Los centros de datos de inteligencia artificial han contribuido a elevar los precios de electricidad para consumidores en Estados Unidos más de un 6% durante el último año, según informes recientes. En respuesta, el presidente Donald Trump anunció en su discurso sobre el Estado de la Unión que las principales empresas tecnológicas deben cubrir sus propias necesidades energéticas para evitar que continúe el aumento en las tarifas eléctricas de los hogares estadounidenses.
Las empresas tecnológicas, conocidas como hyperscalers, ya habían comenzado a realizar compromisos públicos antes del anuncio presidencial. Estos compromisos buscan mitigar las preocupaciones sobre la expansión de centros de datos y ganar el apoyo de comunidades escépticas ante el crecimiento de esta infraestructura digital.
Compromisos de las empresas tecnológicas sobre costos de electricidad
Microsoft anunció el 11 de enero una política para garantizar que los costos de electricidad de sus centros de datos no se transfieran a clientes residenciales. Posteriormente, OpenAI se comprometió el 26 de enero a “pagar su propio camino en energía” para que sus operaciones no incrementen los precios para los consumidores.
Anthropic realizó una promesa similar el 11 de febrero, comprometiéndose a cubrir los aumentos de precios de electricidad que los consumidores enfrenten debido a sus centros de datos. Además, Google anunció recientemente el proyecto de baterías más grande del mundo para respaldar un centro de datos en Minnesota.
Incertidumbre sobre implementación del plan energético
Sin embargo, lo que estos compromisos significan en la práctica permanece poco claro. La Casa Blanca no ha publicado el texto del compromiso propuesto, y no se ha establecido quién determinará qué centros de datos son responsables de cuáles aumentos de precios.

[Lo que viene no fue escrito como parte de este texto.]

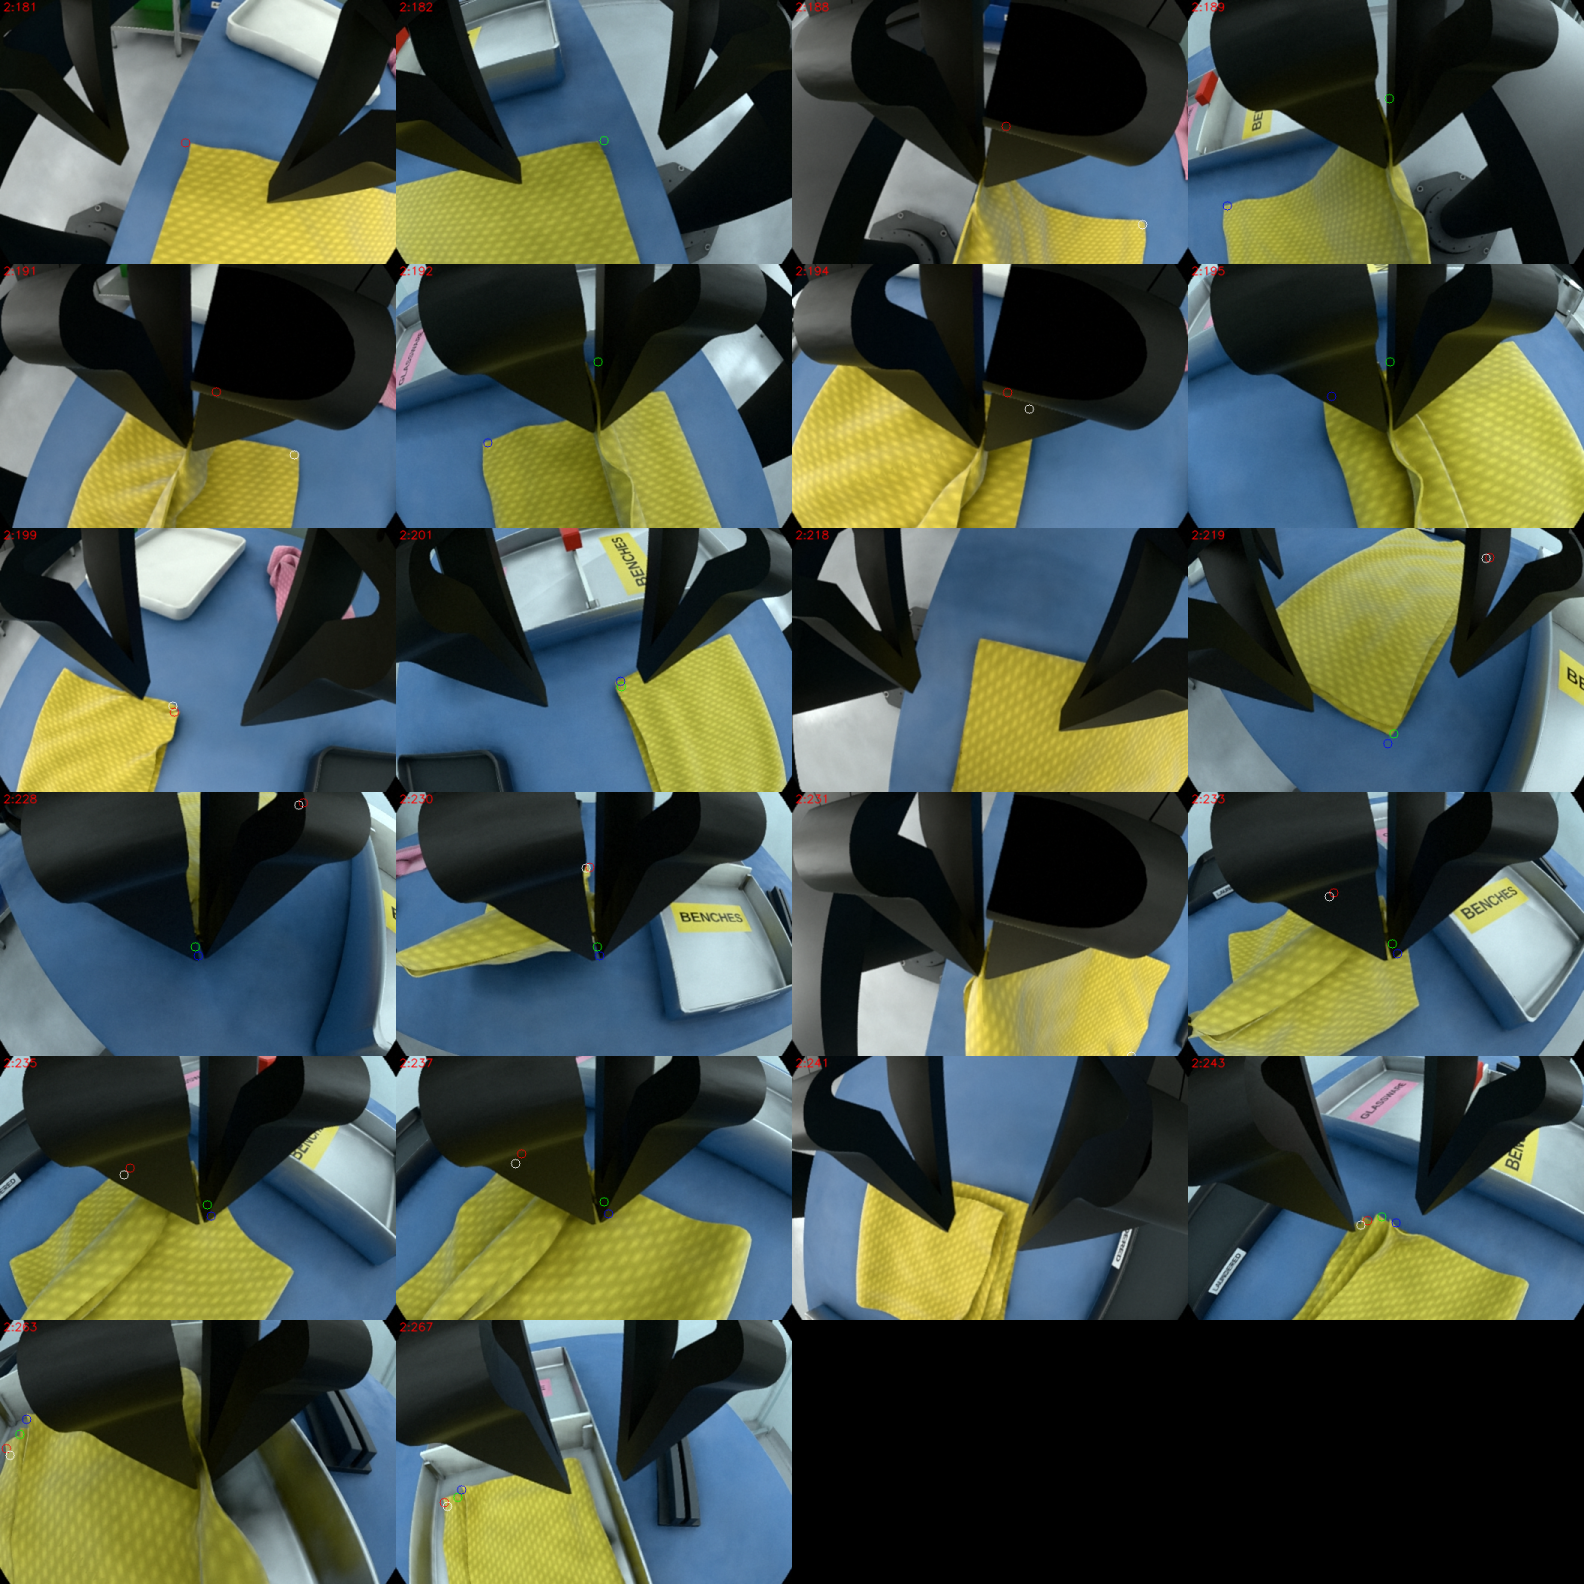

El senador demócrata Mark Kelly de Arizona expresó su preocupación en redes sociales, señalando que “un acuerdo de palabra con las grandes tecnológicas sobre los costos de centros de datos no es suficiente”. Kelly enfatizó que los estadounidenses necesitan garantías de que los precios de energía no se dispararán y que las comunidades tengan voz en estas decisiones.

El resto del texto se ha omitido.